Debby and I are in sunny Florida (Fort Myers Beach) for the next week or so. Before leaving for the South we just got back from a January 20 NYC reading of our full-length Detroit play, Small Slam. We stayed at Debby’s brother Lee’s place (he’s off in LA editing a movie for HBO) and had a great time. The reading—at Workshop Theater—went very well. People said the kind of things about the play one could only wish for, and the company wants to move it on toward production. We spoke with Le Wilhelm the artistic director at Love Creek Productions, who has done a lot of our stuff there, and he wants to do both Out in the 45 (our play about the Jacobite rebellion) and another Brel revue (he did one back in 1995). We also spoke with attorney Bob Perlstein, who used to represent Mme. Brel but now represents me, and he had good advice about approaching the Brels again; he also asked to see several of our other pieces with a view to pushing them here and there.
When we got back from NYC we learned that our one-act, Banana War, is a semifinalist in the Tennessee Williams competition and that the Attic Theatre Center (LA), which has produced our one-act But If It Rage (remember the car plays?) a couple of times, wants to sell copies of and license the play for production through its online store. This also caused Greg Siers at IntroSpec Films to reemerge with plans to film Rage.
I just got a copy of the cover design (attached) for my Robert Burns novel, The Witching Voice, and it looks very good. The 250th anniversary of Burns’s birth is coming up on January 25, 2009, which will be the official pub date. The publisher—Wings Press—is very enthusiastic and plans to include illustrations in the form of period engravings to dress up the book. I’m really happy with the design, and the distributor for Wings is really good, international, and very active. The New Vic, where the play version of The Witching Voice was premiered 1n 1973, is thinking about a production for the 250th anniversary. We’re also sending copies of the WV play around the country and to Britain, hoping to capitalize on the anniversary and the novel, as well as on my ability to perform Burns’s songs and poems.

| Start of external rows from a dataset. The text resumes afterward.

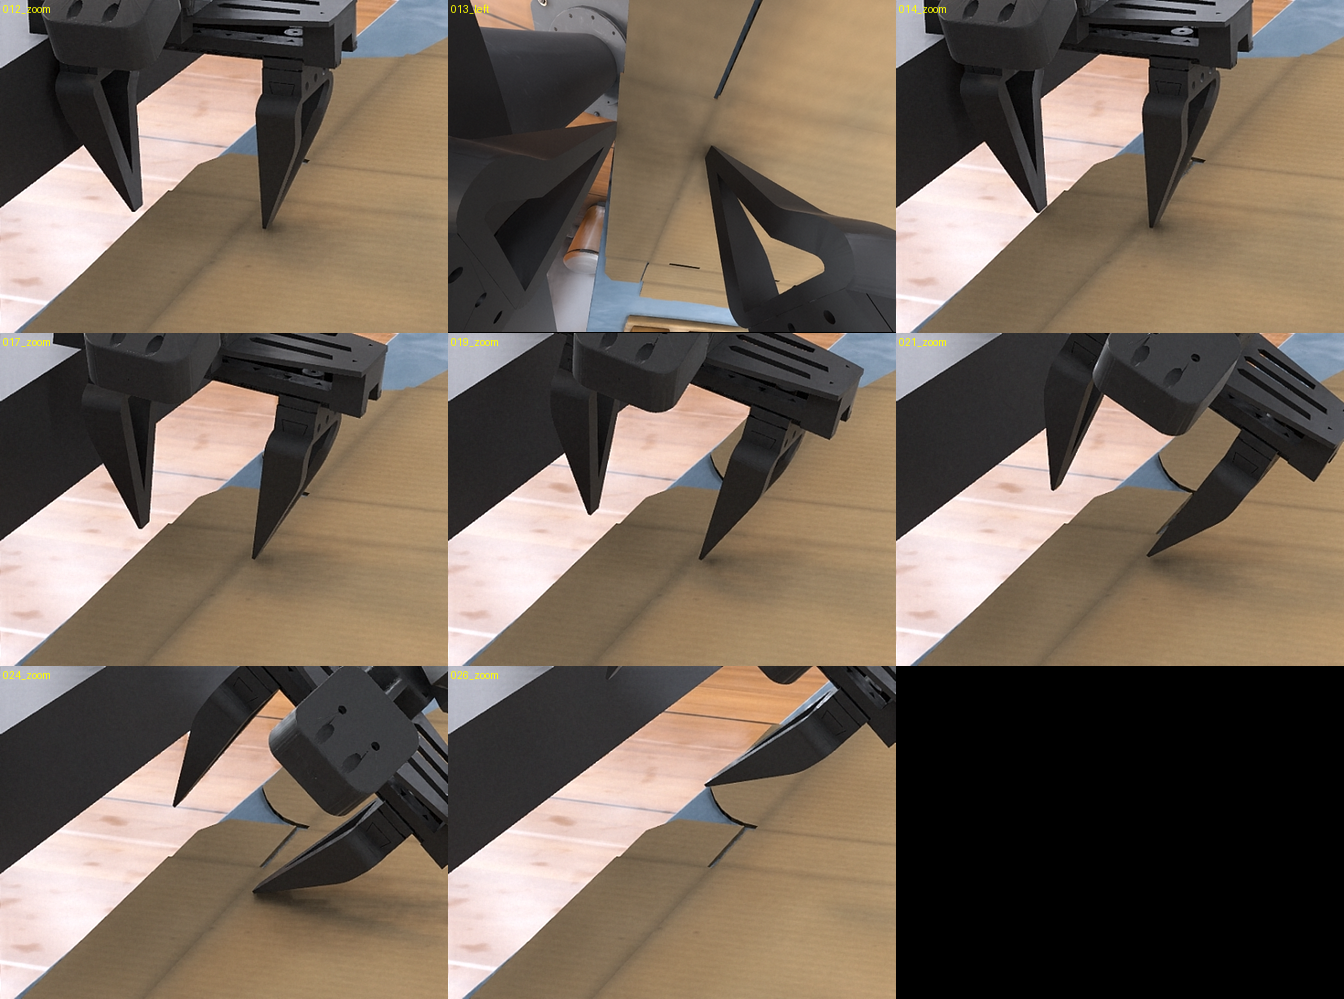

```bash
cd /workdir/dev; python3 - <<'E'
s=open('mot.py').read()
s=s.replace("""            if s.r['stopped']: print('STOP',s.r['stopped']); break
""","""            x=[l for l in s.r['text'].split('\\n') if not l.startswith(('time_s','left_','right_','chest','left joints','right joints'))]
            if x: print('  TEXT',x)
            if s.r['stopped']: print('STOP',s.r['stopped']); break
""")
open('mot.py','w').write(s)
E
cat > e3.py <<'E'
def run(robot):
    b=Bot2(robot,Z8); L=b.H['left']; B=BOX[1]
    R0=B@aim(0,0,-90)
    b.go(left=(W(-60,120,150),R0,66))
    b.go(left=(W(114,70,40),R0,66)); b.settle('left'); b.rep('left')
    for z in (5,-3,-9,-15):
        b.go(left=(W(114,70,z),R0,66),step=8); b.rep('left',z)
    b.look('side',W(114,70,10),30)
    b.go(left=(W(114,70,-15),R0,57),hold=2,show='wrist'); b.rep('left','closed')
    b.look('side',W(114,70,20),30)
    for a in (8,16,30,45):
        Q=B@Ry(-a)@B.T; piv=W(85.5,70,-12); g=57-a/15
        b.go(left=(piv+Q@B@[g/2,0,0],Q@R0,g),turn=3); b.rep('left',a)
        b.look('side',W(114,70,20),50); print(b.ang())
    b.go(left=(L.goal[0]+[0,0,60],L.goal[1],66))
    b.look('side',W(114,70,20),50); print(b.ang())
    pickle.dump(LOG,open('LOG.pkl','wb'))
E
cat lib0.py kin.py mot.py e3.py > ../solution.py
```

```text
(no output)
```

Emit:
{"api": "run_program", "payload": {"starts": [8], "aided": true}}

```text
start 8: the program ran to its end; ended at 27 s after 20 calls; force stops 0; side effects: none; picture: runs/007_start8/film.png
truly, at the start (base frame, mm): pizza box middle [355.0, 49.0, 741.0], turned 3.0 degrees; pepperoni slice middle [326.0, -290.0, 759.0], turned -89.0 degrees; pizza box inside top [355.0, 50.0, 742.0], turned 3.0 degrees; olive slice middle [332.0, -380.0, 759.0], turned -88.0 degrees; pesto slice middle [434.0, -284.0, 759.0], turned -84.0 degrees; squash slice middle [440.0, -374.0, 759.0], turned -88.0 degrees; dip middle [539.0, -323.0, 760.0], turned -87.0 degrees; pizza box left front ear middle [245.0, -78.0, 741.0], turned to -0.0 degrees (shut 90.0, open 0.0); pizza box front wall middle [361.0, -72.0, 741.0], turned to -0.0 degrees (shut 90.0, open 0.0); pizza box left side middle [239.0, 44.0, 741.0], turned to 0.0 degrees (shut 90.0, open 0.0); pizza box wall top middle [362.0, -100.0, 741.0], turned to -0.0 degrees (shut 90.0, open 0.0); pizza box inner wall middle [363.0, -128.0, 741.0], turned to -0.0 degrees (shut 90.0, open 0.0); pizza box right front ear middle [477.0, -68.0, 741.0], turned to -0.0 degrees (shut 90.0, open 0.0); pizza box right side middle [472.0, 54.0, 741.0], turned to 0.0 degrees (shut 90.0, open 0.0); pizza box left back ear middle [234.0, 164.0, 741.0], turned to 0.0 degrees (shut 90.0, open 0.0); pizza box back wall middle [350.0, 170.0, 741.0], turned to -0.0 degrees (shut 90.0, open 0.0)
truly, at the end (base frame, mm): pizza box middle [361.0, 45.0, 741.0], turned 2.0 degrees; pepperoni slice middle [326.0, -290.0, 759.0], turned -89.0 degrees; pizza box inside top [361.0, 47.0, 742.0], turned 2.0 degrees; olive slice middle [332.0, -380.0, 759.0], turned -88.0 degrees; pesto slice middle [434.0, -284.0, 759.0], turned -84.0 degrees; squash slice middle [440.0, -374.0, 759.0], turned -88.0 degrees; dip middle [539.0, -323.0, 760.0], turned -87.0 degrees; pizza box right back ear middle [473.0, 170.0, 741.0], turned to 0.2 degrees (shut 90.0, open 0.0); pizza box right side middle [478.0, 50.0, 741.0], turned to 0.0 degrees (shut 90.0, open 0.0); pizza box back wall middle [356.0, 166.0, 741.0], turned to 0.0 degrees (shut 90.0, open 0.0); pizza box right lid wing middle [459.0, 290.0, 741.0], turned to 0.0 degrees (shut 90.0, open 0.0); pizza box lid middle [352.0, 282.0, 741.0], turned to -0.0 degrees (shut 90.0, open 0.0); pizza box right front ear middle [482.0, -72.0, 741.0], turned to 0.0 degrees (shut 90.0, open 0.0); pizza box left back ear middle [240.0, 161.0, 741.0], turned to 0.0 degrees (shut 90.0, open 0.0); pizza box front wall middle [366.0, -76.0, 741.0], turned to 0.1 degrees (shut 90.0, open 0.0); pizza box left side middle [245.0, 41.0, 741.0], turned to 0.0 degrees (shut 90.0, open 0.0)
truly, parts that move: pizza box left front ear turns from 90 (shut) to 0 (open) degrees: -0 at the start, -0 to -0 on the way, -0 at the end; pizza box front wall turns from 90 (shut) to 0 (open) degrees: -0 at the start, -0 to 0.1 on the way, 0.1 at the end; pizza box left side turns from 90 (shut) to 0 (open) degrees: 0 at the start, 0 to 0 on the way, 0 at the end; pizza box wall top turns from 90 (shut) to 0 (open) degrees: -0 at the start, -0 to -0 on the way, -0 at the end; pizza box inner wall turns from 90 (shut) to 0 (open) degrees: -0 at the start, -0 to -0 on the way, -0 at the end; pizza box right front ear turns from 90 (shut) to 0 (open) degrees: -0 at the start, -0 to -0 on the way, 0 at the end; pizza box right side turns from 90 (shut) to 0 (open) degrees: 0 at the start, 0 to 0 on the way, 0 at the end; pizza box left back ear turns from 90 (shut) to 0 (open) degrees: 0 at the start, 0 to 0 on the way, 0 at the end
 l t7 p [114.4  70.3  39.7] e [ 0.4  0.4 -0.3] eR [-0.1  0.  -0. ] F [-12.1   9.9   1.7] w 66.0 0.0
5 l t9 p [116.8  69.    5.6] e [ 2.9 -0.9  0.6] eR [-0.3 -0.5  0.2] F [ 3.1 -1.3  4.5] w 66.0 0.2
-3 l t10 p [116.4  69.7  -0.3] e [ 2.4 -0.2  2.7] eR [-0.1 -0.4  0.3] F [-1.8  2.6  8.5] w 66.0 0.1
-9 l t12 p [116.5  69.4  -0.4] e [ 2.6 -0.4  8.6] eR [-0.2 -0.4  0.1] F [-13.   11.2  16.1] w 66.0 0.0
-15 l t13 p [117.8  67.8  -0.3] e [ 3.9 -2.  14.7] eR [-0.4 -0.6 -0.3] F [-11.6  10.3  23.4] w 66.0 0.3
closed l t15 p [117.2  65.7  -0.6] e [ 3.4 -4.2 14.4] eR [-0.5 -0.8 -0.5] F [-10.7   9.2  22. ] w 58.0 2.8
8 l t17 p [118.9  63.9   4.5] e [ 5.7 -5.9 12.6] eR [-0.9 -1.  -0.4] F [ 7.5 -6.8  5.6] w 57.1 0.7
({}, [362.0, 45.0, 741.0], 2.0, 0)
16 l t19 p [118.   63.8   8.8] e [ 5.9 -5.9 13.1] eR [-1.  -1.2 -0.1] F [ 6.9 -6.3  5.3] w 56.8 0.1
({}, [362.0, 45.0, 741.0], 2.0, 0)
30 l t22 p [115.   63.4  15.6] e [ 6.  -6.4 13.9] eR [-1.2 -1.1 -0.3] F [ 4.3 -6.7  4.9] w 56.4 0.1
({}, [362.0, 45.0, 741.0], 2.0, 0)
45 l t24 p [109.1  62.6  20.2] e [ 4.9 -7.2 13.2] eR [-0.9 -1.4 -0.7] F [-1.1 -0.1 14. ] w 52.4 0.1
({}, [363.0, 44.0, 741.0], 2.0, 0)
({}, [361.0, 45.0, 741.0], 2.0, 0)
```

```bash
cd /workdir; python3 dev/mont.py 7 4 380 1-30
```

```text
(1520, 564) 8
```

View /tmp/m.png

I’ve been getting lots of emails about my Jacques Brel translations (and orders for my CD) thanks to the Wikipedia entry on Brel that identifies me as the best translator of his work. Meanwhile, the Whole Art Theatre is thinking about a Brel revue, and Theo Ubique, the company in Chicago that ran my Brel revue to raves for six months, is definitely planning a new Brel revue for this coming June at the newly-enlarged No Exit Cafe. The new Play N Well Players (in Plainwell-Otsego) will produce our one-act Love Is Strange as part of an upcoming one-act festival. All in all, it’s been an interesting few weeks. We’re hoping to get a radio adaptation of Hansel and Gretel (for All Ears Theatre) substantially written while we’re in Florida—we’ll see!